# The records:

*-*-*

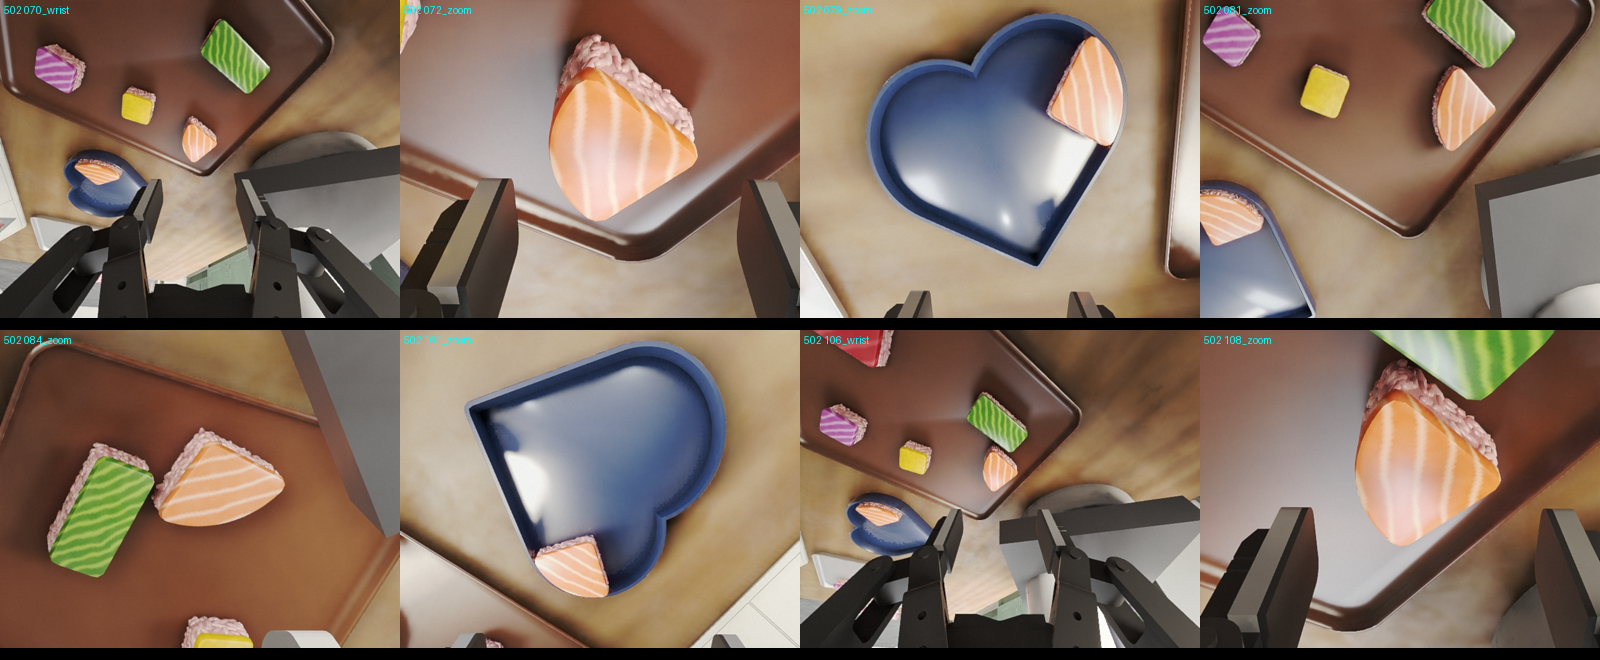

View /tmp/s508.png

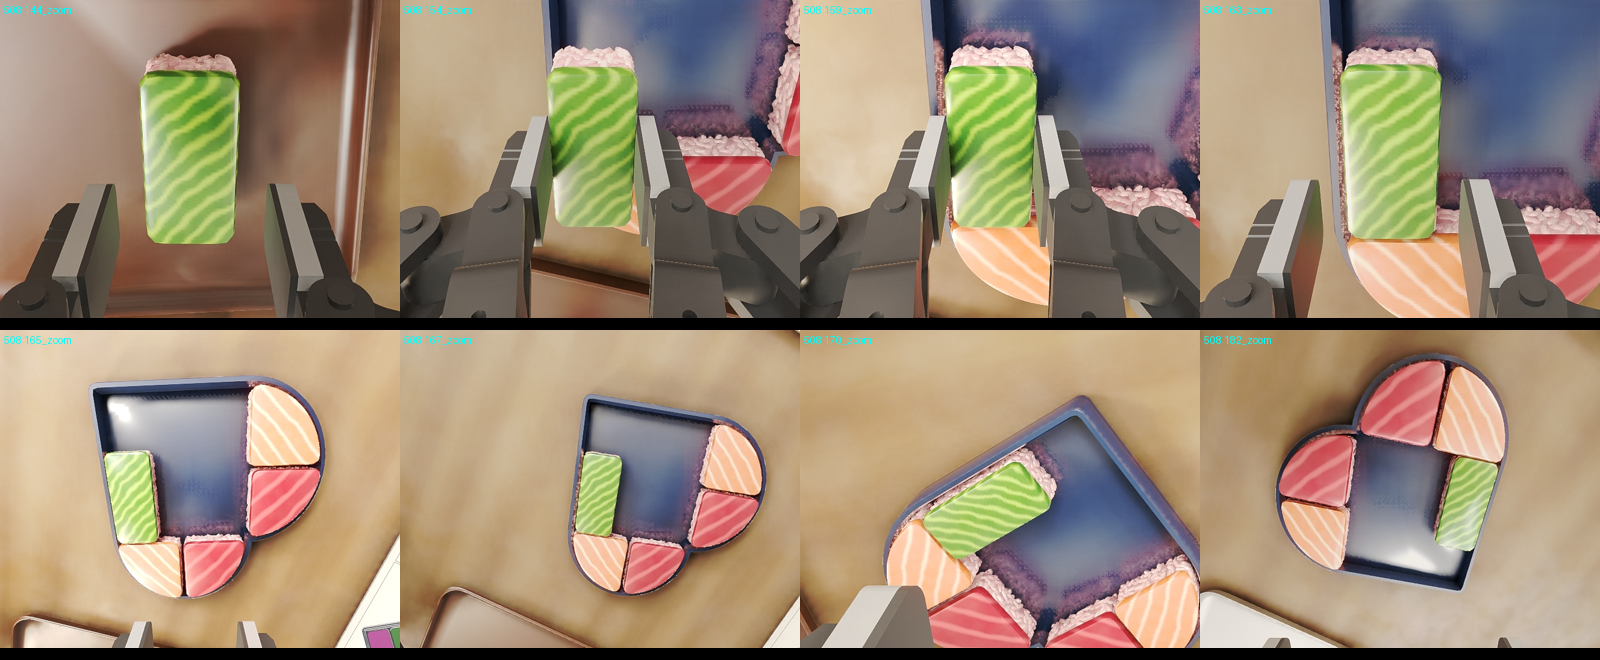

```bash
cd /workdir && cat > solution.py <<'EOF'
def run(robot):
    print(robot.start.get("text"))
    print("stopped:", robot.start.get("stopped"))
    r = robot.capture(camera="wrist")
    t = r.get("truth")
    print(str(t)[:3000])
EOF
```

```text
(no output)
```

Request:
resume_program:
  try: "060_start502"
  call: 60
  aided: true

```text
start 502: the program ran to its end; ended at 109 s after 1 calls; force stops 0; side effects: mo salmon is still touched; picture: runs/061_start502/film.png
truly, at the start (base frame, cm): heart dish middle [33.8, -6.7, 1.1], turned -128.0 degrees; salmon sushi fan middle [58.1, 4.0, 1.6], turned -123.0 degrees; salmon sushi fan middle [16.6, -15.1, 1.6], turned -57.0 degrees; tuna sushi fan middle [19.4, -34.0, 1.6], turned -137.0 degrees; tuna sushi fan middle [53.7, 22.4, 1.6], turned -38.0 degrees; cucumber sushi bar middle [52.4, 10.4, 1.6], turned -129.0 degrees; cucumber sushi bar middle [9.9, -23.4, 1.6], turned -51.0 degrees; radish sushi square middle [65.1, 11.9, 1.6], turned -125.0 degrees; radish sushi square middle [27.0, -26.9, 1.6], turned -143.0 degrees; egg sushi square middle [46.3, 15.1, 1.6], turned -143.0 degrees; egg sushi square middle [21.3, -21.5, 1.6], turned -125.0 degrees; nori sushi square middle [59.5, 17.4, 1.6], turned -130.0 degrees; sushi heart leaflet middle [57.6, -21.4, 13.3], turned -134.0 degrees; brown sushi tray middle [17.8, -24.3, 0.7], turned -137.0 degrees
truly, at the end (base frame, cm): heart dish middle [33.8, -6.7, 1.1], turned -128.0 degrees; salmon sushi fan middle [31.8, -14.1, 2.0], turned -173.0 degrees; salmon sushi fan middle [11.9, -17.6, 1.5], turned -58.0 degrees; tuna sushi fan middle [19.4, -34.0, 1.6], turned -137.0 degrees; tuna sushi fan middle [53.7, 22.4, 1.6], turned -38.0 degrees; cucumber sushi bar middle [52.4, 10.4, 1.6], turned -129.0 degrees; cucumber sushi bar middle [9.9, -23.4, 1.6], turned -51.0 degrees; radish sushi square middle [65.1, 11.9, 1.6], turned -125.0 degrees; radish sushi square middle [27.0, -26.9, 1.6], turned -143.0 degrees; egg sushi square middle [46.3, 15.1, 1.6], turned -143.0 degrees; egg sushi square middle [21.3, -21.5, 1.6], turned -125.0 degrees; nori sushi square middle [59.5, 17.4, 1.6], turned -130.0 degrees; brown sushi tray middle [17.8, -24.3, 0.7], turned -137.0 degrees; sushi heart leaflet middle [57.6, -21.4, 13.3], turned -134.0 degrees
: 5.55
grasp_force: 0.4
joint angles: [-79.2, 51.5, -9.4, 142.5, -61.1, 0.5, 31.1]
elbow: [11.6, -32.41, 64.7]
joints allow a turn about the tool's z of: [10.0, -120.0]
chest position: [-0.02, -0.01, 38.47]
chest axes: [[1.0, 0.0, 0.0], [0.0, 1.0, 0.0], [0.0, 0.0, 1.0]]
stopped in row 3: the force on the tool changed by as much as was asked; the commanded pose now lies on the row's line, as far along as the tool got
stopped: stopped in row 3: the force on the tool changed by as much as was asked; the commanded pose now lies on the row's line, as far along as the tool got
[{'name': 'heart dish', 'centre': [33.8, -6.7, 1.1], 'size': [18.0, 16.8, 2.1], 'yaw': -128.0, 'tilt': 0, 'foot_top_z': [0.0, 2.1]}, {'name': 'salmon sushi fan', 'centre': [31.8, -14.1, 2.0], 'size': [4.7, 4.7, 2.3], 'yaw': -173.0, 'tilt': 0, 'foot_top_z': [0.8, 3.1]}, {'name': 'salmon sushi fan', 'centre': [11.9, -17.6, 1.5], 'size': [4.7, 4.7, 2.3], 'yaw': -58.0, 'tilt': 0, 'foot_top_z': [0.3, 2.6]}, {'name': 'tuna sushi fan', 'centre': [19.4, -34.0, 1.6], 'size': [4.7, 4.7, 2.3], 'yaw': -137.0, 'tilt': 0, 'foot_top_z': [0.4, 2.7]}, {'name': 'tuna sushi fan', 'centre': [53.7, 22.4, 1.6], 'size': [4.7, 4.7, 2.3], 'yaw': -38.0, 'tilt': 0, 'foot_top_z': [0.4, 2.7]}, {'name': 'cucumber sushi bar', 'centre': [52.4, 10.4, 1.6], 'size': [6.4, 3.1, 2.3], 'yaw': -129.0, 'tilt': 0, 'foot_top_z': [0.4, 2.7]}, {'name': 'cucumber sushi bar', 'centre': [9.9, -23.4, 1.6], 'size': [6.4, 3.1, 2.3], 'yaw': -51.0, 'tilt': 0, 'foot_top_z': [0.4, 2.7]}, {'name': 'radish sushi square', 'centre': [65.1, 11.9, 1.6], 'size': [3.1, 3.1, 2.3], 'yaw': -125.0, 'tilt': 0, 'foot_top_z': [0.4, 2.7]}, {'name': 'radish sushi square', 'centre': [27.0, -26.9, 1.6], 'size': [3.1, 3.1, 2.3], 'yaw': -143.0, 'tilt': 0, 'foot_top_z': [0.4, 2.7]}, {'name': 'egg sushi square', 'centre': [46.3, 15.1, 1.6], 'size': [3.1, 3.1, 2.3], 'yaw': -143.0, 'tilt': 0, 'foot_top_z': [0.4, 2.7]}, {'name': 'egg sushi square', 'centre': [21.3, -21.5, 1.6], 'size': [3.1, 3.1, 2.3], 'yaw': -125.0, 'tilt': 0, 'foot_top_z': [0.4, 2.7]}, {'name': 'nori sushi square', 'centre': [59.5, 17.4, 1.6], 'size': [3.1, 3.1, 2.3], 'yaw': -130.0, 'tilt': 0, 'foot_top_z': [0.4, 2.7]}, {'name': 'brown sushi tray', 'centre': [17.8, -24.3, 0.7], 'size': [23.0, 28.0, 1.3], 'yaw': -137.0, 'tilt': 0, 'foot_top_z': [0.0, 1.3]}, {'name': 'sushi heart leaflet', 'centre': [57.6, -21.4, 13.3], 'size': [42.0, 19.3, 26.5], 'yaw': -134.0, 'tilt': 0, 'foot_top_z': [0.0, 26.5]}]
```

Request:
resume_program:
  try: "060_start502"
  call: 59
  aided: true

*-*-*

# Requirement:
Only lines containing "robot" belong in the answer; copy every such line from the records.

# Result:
def run(robot):
    print(robot.start.get("text"))
    print("stopped:", robot.start.get("stopped"))
    r = robot.capture(camera="wrist")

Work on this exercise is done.